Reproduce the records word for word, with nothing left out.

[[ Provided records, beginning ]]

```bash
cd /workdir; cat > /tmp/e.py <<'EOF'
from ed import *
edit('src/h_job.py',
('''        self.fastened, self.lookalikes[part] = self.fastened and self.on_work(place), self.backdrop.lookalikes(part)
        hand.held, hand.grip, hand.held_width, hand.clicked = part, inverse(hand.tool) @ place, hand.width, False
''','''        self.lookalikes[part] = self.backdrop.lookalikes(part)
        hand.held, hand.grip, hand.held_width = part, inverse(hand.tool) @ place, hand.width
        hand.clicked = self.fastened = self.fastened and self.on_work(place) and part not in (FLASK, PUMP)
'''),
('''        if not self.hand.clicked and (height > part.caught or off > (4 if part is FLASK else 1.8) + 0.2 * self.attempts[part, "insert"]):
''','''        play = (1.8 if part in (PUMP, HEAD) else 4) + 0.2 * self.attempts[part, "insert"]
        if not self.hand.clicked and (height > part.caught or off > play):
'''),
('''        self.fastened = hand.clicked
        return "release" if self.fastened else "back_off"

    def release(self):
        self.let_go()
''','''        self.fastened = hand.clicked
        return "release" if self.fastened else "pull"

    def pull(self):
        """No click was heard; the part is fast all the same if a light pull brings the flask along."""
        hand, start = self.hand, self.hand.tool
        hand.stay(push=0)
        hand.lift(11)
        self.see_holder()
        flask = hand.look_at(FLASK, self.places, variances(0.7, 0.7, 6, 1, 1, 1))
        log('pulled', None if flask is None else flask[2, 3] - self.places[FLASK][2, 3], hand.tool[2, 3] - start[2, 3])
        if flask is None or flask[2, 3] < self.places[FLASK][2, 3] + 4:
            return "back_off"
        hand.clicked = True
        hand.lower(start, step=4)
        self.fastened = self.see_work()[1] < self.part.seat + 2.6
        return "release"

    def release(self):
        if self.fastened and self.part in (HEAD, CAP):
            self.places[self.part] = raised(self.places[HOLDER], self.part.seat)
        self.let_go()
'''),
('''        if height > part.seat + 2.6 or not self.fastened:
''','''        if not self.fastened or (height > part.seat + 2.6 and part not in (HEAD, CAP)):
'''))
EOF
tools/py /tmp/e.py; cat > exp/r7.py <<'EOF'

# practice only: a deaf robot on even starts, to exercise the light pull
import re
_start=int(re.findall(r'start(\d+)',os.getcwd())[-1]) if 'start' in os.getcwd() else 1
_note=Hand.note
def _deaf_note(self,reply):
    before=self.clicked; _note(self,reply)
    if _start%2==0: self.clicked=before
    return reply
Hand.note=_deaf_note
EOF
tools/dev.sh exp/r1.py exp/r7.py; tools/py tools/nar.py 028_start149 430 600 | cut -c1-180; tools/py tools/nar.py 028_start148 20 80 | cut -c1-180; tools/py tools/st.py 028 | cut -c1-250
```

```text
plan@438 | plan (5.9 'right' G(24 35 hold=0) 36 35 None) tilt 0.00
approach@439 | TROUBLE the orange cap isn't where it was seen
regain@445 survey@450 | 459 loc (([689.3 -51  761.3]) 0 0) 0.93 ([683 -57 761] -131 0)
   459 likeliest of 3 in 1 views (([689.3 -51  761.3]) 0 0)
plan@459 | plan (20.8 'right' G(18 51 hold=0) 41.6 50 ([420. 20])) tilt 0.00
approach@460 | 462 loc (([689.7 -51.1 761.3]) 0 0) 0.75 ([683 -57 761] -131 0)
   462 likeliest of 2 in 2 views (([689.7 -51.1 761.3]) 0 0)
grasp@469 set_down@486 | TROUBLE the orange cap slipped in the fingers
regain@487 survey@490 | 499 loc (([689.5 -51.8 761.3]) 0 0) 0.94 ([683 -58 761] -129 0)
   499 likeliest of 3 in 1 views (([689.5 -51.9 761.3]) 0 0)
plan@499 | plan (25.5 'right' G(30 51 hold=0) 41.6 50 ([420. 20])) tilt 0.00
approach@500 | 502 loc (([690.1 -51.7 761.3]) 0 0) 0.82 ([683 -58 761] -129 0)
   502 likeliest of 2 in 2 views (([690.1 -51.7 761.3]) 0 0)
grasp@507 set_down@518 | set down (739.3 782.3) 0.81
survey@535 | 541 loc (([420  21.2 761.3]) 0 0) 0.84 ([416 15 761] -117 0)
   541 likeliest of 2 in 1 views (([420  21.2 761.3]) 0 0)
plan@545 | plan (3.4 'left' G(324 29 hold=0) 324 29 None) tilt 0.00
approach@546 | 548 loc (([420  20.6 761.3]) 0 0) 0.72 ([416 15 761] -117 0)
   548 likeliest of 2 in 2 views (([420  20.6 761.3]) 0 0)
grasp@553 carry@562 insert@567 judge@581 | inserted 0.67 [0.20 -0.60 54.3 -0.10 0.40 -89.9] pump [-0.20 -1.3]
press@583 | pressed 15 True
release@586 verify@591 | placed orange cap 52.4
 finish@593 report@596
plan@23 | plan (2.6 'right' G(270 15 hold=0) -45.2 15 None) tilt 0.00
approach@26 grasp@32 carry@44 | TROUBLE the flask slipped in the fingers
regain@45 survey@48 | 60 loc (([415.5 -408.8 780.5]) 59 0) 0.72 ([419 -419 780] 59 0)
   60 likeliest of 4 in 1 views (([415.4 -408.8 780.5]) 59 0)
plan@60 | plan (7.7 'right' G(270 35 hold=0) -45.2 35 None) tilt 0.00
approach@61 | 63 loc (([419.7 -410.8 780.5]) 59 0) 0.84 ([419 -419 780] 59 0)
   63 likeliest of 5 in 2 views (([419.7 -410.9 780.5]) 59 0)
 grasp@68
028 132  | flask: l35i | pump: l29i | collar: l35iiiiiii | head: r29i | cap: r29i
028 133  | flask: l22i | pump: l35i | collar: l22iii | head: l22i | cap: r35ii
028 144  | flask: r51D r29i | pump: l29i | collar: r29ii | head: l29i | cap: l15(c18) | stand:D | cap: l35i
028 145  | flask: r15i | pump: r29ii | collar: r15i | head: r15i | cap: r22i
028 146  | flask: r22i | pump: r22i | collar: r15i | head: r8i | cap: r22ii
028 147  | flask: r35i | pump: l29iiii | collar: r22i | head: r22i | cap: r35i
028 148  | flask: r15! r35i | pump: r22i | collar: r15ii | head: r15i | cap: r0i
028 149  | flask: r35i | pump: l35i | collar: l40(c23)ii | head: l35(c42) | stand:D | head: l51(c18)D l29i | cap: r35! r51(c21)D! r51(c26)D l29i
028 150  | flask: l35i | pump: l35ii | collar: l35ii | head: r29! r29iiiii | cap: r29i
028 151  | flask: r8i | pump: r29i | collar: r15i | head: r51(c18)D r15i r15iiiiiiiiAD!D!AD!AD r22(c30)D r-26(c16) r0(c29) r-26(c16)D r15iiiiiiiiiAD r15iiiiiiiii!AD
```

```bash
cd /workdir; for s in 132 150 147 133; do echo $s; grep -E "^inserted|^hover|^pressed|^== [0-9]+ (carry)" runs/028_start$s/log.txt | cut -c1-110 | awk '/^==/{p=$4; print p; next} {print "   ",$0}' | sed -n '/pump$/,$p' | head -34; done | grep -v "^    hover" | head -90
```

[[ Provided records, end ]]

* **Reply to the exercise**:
```bash
cd /workdir; cat > /tmp/e.py <<'EOF'
from ed import *
edit('src/h_job.py',
('''        self.fastened, self.lookalikes[part] = self.fastened and self.on_work(place), self.backdrop.lookalikes(part)
        hand.held, hand.grip, hand.held_width, hand.clicked = part, inverse(hand.tool) @ place, hand.width, False
''','''        self.lookalikes[part] = self.backdrop.lookalikes(part)
        hand.held, hand.grip, hand.held_width = part, inverse(hand.tool) @ place, hand.width
        hand.clicked = self.fastened = self.fastened and self.on_work(place) and part not in (FLASK, PUMP)
'''),
('''        if not self.hand.clicked and (height > part.caught or off > (4 if part is FLASK else 1.8) + 0.2 * self.attempts[part, "insert"]):
''','''        play = (1.8 if part in (PUMP, HEAD) else 4) + 0.2 * self.attempts[part, "insert"]
        if not self.hand.clicked and (height > part.caught or off > play):
'''),
('''        self.fastened = hand.clicked
        return "release" if self.fastened else "back_off"

    def release(self):
        self.let_go()
''','''        self.fastened = hand.clicked
        return "release" if self.fastened else "pull"

    def pull(self):
        """No click was heard; the part is fast all the same if a light pull brings the flask along."""
        hand, start = self.hand, self.hand.tool
        hand.stay(push=0)
        hand.lift(11)
        self.see_holder()
        flask = hand.look_at(FLASK, self.places, variances(0.7, 0.7, 6, 1, 1, 1))
        log('pulled', None if flask is None else flask[2, 3] - self.places[FLASK][2, 3], hand.tool[2, 3] - start[2, 3])
        if flask is None or flask[2, 3] < self.places[FLASK][2, 3] + 4:
            return "back_off"
        hand.clicked = True
        hand.lower(start, step=4)
        self.fastened = self.see_work()[1] < self.part.seat + 2.6
        return "release"

    def release(self):
        if self.fastened and self.part in (HEAD, CAP):
            self.places[self.part] = raised(self.places[HOLDER], self.part.seat)
        self.let_go()
'''),
('''        if height > part.seat + 2.6 or not self.fastened:
''','''        if not self.fastened or (height > part.seat + 2.6 and part not in (HEAD, CAP)):
'''))
EOF
tools/py /tmp/e.py; cat > exp/r7.py <<'EOF'

# practice only: a deaf robot on even starts, to exercise the light pull
import re
_start=int(re.findall(r'start(\d+)',os.getcwd())[-1]) if 'start' in os.getcwd() else 1
_note=Hand.note
def _deaf_note(self,reply):
    before=self.clicked; _note(self,reply)
    if _start%2==0: self.clicked=before
    return reply
Hand.note=_deaf_note
EOF
tools/dev.sh exp/r1.py exp/r7.py; tools/py tools/nar.py 028_start149 430 600 | cut -c1-180; tools/py tools/nar.py 028_start148 20 80 | cut -c1-180; tools/py tools/st.py 028 | cut -c1-250
```

```text
plan@438 | plan (5.9 'right' G(24 35 hold=0) 36 35 None) tilt 0.00
approach@439 | TROUBLE the orange cap isn't where it was seen
regain@445 survey@450 | 459 loc (([689.3 -51  761.3]) 0 0) 0.93 ([683 -57 761] -131 0)
   459 likeliest of 3 in 1 views (([689.3 -51  761.3]) 0 0)
plan@459 | plan (20.8 'right' G(18 51 hold=0) 41.6 50 ([420. 20])) tilt 0.00
approach@460 | 462 loc (([689.7 -51.1 761.3]) 0 0) 0.75 ([683 -57 761] -131 0)
   462 likeliest of 2 in 2 views (([689.7 -51.1 761.3]) 0 0)
grasp@469 set_down@486 | TROUBLE the orange cap slipped in the fingers
regain@487 survey@490 | 499 loc (([689.5 -51.8 761.3]) 0 0) 0.94 ([683 -58 761] -129 0)
   499 likeliest of 3 in 1 views (([689.5 -51.9 761.3]) 0 0)
plan@499 | plan (25.5 'right' G(30 51 hold=0) 41.6 50 ([420. 20])) tilt 0.00
approach@500 | 502 loc (([690.1 -51.7 761.3]) 0 0) 0.82 ([683 -58 761] -129 0)
   502 likeliest of 2 in 2 views (([690.1 -51.7 761.3]) 0 0)
grasp@507 set_down@518 | set down (739.3 782.3) 0.81
survey@535 | 541 loc (([420  21.2 761.3]) 0 0) 0.84 ([416 15 761] -117 0)
   541 likeliest of 2 in 1 views (([420  21.2 761.3]) 0 0)
plan@545 | plan (3.4 'left' G(324 29 hold=0) 324 29 None) tilt 0.00
approach@546 | 548 loc (([420  20.6 761.3]) 0 0) 0.72 ([416 15 761] -117 0)
   548 likeliest of 2 in 2 views (([420  20.6 761.3]) 0 0)
grasp@553 carry@562 insert@567 judge@581 | inserted 0.67 [0.20 -0.60 54.3 -0.10 0.40 -89.9] pump [-0.20 -1.3]
press@583 | pressed 15 True
release@586 verify@591 | placed orange cap 52.4
 finish@593 report@596
plan@23 | plan (2.6 'right' G(270 15 hold=0) -45.2 15 None) tilt 0.00
approach@26 grasp@32 carry@44 | TROUBLE the flask slipped in the fingers
regain@45 survey@48 | 60 loc (([415.5 -408.8 780.5]) 59 0) 0.72 ([419 -419 780] 59 0)
   60 likeliest of 4 in 1 views (([415.4 -408.8 780.5]) 59 0)
plan@60 | plan (7.7 'right' G(270 35 hold=0) -45.2 35 None) tilt 0.00
approach@61 | 63 loc (([419.7 -410.8 780.5]) 59 0) 0.84 ([419 -419 780] 59 0)
   63 likeliest of 5 in 2 views (([419.7 -410.9 780.5]) 59 0)
 grasp@68
028 132  | flask: l35i | pump: l29i | collar: l35iiiiiii | head: r29i | cap: r29i
028 133  | flask: l22i | pump: l35i | collar: l22iii | head: l22i | cap: r35ii
028 144  | flask: r51D r29i | pump: l29i | collar: r29ii | head: l29i | cap: l15(c18) | stand:D | cap: l35i
028 145  | flask: r15i | pump: r29ii | collar: r15i | head: r15i | cap: r22i
028 146  | flask: r22i | pump: r22i | collar: r15i | head: r8i | cap: r22ii
028 147  | flask: r35i | pump: l29iiii | collar: r22i | head: r22i | cap: r35i
028 148  | flask: r15! r35i | pump: r22i | collar: r15ii | head: r15i | cap: r0i
028 149  | flask: r35i | pump: l35i | collar: l40(c23)ii | head: l35(c42) | stand:D | head: l51(c18)D l29i | cap: r35! r51(c21)D! r51(c26)D l29i
028 150  | flask: l35i | pump: l35ii | collar: l35ii | head: r29! r29iiiii | cap: r29i
028 151  | flask: r8i | pump: r29i | collar: r15i | head: r51(c18)D r15i r15iiiiiiiiAD!D!AD!AD r22(c30)D r-26(c16) r0(c29) r-26(c16)D r15iiiiiiiiiAD r15iiiiiiiii!AD
```

```bash
cd /workdir; for s in 132 150 147 133; do echo $s; grep -E "^inserted|^hover|^pressed|^== [0-9]+ (carry)" runs/028_start$s/log.txt | cut -c1-110 | awk '/^==/{p=$4; print p; next} {print "   ",$0}' | sed -n '/pump$/,$p' | head -34; done | grep -v "^    hover" | head -90
```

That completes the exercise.